Светлый фон

М. К. вводит хорошее немецкое понятие. Что есть истина? Это уникальное, невербальное, несводимое ни к чему место твоё, отличие, выделенность, ontologische Differenz, онтологическое различение, отличение твоего места. Не сравнение вещей, или себя как вещи и другой вещи, а выделение себя, своего места, отстраивание этого места, которое только твоё, не сводимое и не сравнимое. Это самое трудное. Толпа хотела чудесного спасения. И каждый в толпе не надеялся на себя, не мог найти себя. И тут вдруг он узнаёт, что ожидаемый Спаситель тебе говорит, что чудес не бывает, что спасение только в твоих руках. И он, этот несчастный, даже с радостью отправит Его на распятие. Потому что Он лишает его собственных иллюзий. Поэтому они все кричали: «Да будет распят! Кровь его на нас и на детях наших!» (Мф 27, 22-25).

Не хочет человек освобождаться от собственной дряни, то есть подвергать самого себя собственной казни. Он страшится распять свой собственный образ о самом себе. Он лучше будет подбрасывать дровишки в костёр, на который взошёл очередной сумасшедший Учитель. Великий Инквизитор у Ф. М. Достоевского хорошо это понимал.

Так вот, напоминает М. К., возможный человек выступает базовым условием реальности всего остального, реальности самого человека. А возможный человек и есть «пустота». Личность, становящаяся в акте творения, есть пустота, а значит мы имеем дело с «утопосом», то есть отсутствием готового места. Философ мыслит в утопосе [ПТП 2014: 725], он по определению утопист, но не в смысле придумщика, создателя фантазий, а как раз наоборот, в смысле ниспровергателя фантазий и иллюзий, пытающегося отстроить ещё не существующее место. Роман М. Пруста и есть этот опыт освобождения от эгоистической любви, опыт изживания этих иллюзий. Это возможно лишь посредством непрерывного письма, то есть работы потока сознания. В этом потоке рождается Автор, оседающий в следах-текстах. Потому создание романа есть условие рождения Автора. Он сам вне его и до него отсутствует.

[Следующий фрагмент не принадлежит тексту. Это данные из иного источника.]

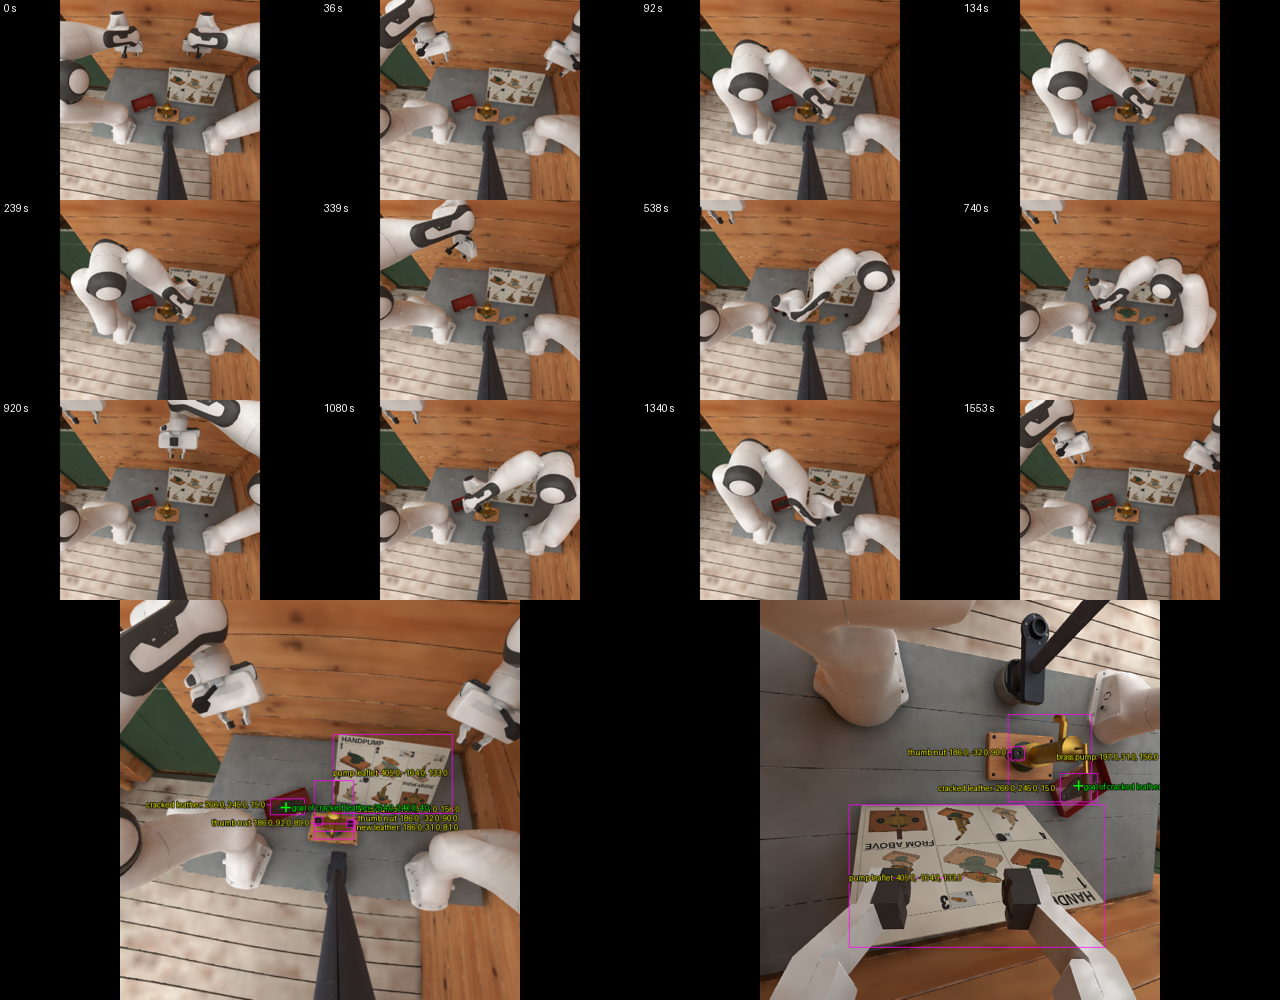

В этой связи М. К. вспоминает ещё одну сквозную идею у М. Пруста – «неизвестную родину» (см. также выше). Автор живёт на неизвестной ему родине. Пруст называет своей родиной ту реальность, которая существует в потоке письма, в разговоре, в актах переживания и впечатления. Не ту, в которой живёт физически.

Поэтому для поэта и философа его родиной выступает его мир творения, мир метафизический, то самое Царство Небесное, к которому призывал и Чаадаев[154]. Художник есть гражданин неизвестной родины, у него нет проблемы – любить или не любить родину. Он в ней живет. И «каждый из нас, в той мере, в которой в нём вспыхивает или проявляет себя личностное начало, есть гражданин неизвестной страны» [ПТП 2014: 728].